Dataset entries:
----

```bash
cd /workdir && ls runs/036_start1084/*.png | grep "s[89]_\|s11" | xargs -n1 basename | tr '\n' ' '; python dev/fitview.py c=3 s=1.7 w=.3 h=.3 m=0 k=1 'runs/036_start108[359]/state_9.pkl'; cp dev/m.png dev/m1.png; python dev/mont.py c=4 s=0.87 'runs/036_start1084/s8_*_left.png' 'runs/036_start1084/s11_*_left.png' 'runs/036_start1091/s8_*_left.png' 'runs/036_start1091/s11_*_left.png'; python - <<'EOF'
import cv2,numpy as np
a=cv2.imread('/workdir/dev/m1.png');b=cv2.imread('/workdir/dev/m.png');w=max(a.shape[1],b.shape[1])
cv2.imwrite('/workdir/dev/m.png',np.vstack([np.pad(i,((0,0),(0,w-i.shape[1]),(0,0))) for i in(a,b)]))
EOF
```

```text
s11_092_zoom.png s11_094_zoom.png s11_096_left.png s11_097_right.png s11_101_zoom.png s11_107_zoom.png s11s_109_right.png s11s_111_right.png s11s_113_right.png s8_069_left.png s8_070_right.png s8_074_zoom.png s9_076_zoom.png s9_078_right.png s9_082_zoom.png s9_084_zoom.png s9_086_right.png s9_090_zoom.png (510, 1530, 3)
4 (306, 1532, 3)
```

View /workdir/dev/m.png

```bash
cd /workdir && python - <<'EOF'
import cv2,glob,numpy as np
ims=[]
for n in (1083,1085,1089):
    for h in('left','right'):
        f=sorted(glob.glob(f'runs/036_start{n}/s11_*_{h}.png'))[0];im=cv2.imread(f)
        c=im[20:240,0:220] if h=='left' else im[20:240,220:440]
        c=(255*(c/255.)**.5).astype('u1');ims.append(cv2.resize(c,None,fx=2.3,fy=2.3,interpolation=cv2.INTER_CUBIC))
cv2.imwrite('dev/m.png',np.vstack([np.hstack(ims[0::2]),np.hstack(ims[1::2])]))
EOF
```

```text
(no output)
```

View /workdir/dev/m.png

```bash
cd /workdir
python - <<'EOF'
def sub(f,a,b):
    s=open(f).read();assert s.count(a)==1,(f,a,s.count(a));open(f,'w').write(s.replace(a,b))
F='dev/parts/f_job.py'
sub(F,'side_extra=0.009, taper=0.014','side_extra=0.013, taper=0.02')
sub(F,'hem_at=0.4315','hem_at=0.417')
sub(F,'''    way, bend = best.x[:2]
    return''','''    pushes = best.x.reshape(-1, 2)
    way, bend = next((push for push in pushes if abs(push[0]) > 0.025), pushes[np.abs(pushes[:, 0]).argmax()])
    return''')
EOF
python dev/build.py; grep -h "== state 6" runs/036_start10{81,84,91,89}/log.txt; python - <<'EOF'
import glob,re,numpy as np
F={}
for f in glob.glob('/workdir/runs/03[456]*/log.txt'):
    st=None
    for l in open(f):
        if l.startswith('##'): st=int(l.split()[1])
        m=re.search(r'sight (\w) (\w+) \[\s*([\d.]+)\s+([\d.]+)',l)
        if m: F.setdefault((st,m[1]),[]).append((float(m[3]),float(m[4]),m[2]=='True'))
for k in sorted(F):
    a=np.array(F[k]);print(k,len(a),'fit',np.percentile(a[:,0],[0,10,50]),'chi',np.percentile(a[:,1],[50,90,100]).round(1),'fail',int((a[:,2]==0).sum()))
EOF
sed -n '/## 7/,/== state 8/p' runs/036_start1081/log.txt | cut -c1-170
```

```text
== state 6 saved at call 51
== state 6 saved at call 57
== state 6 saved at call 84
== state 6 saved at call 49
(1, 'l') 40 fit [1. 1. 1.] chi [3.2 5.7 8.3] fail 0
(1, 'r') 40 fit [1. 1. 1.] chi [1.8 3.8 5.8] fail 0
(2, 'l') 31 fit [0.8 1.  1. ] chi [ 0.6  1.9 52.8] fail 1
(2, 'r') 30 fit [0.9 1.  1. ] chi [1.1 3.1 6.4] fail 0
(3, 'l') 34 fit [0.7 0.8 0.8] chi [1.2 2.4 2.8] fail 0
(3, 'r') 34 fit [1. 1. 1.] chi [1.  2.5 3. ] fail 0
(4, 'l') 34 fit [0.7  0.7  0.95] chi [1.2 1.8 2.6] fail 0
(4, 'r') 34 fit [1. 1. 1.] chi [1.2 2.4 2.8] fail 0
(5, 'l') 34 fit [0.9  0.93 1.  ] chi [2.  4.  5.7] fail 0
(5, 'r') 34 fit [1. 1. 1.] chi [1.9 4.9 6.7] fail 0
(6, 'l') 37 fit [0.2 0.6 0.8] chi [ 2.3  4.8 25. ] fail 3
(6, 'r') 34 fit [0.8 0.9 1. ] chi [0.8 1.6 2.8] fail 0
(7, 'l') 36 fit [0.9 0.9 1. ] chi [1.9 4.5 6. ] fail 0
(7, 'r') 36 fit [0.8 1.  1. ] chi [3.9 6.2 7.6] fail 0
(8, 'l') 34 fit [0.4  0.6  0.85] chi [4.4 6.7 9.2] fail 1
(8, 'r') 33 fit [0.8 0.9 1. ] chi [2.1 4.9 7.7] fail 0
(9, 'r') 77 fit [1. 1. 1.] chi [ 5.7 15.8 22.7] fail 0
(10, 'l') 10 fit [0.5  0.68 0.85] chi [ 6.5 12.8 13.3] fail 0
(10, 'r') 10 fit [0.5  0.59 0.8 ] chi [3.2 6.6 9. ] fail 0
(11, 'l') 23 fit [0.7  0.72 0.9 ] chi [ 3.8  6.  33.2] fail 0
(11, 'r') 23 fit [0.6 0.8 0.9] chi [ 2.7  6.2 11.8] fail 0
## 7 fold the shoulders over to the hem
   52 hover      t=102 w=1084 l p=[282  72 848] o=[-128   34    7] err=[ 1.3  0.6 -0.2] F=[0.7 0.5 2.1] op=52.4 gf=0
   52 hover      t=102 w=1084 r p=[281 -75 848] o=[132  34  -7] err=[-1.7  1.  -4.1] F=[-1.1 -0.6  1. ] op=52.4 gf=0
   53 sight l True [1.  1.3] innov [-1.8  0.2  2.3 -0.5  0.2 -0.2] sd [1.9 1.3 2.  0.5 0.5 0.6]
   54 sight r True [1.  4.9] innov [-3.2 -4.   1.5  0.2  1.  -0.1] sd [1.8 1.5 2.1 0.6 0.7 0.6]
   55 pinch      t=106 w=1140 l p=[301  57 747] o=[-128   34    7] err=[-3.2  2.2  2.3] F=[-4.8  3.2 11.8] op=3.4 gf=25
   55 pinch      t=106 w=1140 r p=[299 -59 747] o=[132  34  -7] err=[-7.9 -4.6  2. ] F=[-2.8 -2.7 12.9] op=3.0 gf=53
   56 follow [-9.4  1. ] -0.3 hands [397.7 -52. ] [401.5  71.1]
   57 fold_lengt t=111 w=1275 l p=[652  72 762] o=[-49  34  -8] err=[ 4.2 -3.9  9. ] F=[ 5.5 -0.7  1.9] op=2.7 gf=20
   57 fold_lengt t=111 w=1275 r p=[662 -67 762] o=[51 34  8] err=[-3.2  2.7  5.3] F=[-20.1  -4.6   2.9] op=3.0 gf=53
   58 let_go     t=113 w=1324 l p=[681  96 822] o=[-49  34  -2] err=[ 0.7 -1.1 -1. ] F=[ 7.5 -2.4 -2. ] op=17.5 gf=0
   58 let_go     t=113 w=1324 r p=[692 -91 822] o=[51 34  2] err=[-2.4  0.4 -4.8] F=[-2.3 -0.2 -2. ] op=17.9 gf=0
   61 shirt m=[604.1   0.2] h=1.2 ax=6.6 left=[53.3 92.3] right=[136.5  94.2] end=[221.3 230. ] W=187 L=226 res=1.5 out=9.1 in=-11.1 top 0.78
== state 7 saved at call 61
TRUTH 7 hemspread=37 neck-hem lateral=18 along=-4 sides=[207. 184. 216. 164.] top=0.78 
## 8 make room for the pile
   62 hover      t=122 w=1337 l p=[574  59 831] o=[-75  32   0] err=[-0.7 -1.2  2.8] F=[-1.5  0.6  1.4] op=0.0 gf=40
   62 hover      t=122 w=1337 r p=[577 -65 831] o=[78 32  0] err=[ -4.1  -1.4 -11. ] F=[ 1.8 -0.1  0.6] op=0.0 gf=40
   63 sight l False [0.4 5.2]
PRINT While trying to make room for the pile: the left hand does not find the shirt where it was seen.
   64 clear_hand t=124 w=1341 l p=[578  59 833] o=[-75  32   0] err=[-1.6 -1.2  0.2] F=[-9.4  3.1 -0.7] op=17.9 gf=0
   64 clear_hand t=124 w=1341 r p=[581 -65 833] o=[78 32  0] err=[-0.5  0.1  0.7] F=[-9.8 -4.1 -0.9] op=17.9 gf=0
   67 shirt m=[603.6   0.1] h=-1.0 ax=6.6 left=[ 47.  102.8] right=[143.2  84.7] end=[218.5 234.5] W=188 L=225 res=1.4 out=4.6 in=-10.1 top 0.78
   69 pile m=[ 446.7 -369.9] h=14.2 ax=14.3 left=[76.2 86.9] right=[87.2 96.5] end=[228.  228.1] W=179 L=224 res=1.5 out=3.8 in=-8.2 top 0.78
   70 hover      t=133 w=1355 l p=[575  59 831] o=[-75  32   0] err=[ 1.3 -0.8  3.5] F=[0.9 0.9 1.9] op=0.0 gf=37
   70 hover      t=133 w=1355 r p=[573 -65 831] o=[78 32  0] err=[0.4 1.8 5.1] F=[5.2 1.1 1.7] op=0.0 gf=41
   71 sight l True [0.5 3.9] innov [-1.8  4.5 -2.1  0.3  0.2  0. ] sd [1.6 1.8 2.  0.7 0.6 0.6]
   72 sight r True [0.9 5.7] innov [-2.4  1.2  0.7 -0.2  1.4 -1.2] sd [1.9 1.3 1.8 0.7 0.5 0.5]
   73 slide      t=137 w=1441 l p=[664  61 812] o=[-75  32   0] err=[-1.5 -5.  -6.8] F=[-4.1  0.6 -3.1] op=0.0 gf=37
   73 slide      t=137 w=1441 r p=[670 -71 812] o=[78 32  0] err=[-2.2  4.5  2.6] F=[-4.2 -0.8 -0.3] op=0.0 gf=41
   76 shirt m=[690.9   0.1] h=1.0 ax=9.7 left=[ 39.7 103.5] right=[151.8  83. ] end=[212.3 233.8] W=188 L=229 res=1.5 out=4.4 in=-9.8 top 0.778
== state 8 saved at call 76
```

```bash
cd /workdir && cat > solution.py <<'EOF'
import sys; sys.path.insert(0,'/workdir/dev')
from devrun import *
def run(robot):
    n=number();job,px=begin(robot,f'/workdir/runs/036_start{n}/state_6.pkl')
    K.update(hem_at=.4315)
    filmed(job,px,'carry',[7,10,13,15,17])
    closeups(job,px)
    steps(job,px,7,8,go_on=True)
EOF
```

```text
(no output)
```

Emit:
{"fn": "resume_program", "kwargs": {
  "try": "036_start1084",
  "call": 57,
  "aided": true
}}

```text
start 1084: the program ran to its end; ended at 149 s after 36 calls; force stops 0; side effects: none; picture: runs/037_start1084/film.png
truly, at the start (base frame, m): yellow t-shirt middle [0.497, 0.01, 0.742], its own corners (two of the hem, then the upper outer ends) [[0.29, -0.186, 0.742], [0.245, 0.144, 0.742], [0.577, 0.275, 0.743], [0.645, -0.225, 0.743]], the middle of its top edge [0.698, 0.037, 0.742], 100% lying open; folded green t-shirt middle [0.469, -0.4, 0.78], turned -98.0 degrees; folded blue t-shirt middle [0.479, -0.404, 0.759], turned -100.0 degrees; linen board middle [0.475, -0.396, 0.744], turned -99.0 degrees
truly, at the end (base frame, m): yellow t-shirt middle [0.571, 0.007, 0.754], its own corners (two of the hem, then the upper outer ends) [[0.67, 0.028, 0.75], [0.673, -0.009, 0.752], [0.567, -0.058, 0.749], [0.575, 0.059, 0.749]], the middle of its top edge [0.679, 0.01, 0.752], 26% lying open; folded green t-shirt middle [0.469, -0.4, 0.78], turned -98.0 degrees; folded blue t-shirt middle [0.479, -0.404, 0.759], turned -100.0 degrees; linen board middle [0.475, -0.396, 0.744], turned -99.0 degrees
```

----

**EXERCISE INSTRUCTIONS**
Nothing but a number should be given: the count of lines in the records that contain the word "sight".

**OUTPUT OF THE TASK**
6